Ubeam emits Ultrasound frequency waves from a base station. These sound waves are converted into mechanical energy by a crystal inside a flash-drive sized dongle attached to the device. The crystal resonates at that sound frequency and the mechanical energy of the vibration is then converted into electricity by the dongle.
The shit works. And everyone told her that it couldn't.
I expect the efficiency to be terrible, which will be the failure point. Do you want to have an always-on 300W device just to avoid finding a cord?
So I would imagine the ceiling mounted charging station would be a fairly heavy duty outfit with a multi-kW rating if it is to be able to service a large room.
For example, ultrasound is already used to wirelessly charge pacemakers:
And here is a very pertinent patent in this space (2004) that also contains a nice review of prior art:
The central difficulty in this idea, as pointed out in the above patent, is automatically aiming a sufficiently focused beam at the receiver. Otherwise you get killed by 1/rˆ2 power decay. And this is a non-trivial task, which will force them to either go the royalties way or dodge the existing patents.
I don't doubt the team can move forward, but I wonder if the undergrads (and their investors) have underestimated the difficulty and history of the problem.
That being said, it's refreshing to see folks inspired by real-world problems that don't involve "social".
Wishing them best of luck!
Maybe the Tesla patent expired or they have managed to patent the crystal radio!

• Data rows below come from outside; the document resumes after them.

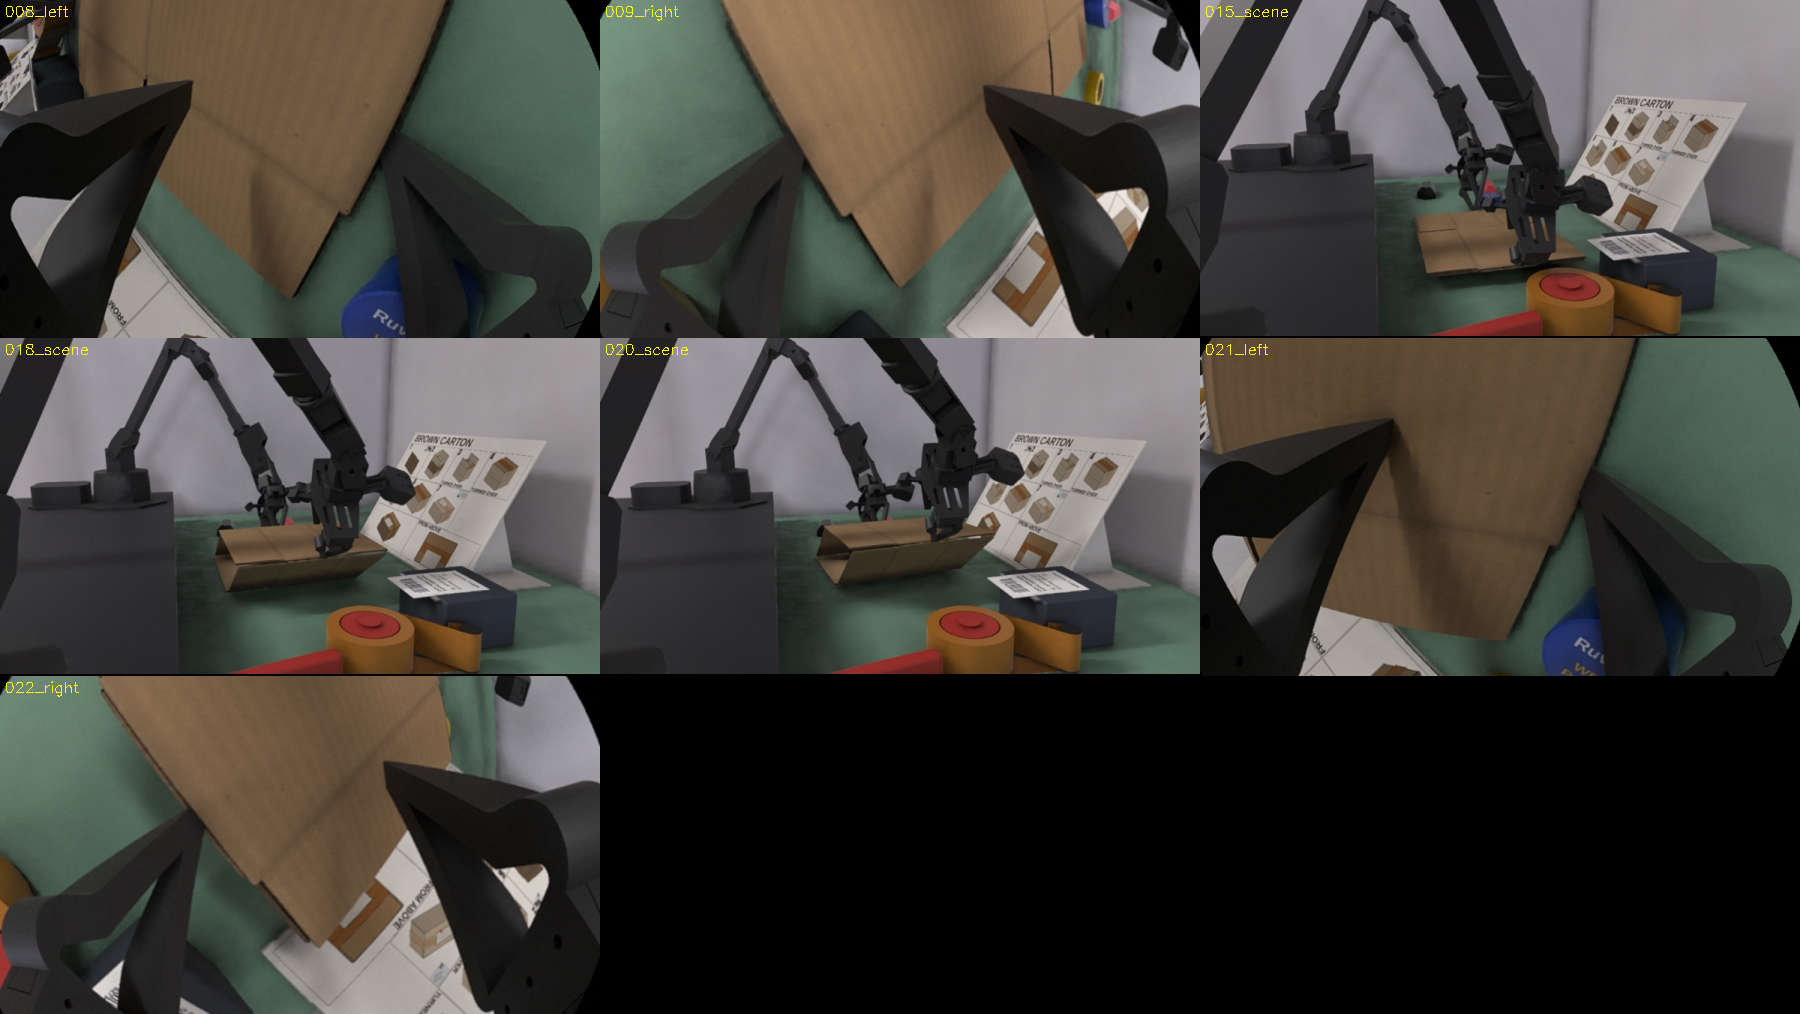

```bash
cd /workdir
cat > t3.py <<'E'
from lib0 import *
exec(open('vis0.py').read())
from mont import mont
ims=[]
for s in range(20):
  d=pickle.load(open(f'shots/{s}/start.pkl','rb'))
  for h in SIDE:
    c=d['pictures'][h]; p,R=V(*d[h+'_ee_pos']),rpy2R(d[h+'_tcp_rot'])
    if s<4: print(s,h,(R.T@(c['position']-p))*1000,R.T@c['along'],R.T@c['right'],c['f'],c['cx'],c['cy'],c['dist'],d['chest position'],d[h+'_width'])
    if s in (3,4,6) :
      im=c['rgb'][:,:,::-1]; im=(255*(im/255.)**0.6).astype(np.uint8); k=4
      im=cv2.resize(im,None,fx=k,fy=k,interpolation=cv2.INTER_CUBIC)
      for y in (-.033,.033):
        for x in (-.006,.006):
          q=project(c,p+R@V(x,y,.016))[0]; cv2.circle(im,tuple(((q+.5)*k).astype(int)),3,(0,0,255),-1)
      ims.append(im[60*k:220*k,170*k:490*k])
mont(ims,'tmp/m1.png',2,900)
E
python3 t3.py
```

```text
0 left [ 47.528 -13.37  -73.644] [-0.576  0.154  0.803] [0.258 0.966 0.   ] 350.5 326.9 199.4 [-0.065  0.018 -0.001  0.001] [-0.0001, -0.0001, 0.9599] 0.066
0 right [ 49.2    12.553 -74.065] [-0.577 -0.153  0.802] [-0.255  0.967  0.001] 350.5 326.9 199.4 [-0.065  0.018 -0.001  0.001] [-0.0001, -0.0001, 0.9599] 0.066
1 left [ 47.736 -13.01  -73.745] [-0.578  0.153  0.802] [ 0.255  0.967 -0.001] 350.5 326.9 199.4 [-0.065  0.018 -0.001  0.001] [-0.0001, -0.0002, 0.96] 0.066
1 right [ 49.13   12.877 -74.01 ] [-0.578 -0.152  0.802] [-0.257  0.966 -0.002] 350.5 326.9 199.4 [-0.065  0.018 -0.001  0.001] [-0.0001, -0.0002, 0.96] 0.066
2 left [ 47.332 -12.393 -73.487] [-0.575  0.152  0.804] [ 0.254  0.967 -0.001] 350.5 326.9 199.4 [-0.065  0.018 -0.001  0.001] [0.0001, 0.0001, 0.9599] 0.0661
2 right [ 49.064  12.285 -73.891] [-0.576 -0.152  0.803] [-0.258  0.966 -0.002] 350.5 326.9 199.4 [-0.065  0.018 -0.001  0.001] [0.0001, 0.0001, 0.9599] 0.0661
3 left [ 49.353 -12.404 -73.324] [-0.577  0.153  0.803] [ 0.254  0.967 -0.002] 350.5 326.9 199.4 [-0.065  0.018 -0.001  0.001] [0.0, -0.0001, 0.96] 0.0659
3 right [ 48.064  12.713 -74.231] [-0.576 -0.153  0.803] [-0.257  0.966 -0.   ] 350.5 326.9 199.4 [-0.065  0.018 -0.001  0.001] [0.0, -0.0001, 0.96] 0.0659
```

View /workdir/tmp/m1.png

"uBeam has “several patents” filed regarding its technology for wirelessly charging gadgets such as laptops and smartphones without plugging them into wall outlets or other energy sources, and she is being aided by a team of other people"
So they have applied for patents, not been awarded them. Though even if there are prior art/products that already do what they plan on doing they may still get awarded the patents for something that IMHO is in the public domain with the prior work by Tesla and cystal radio's. Not sure how they can expand upon that. But without a product to scrutinise, then there is nothing too see here.
My guess is that the patents are more for something on the periphery than the core technology.
Powermat has no plugs either. By the "closest thing to magic" comments, I would guess uBeam can charge your phone while still in your pocket (whereas powermat and similar systems require ~2mm distance from the charger).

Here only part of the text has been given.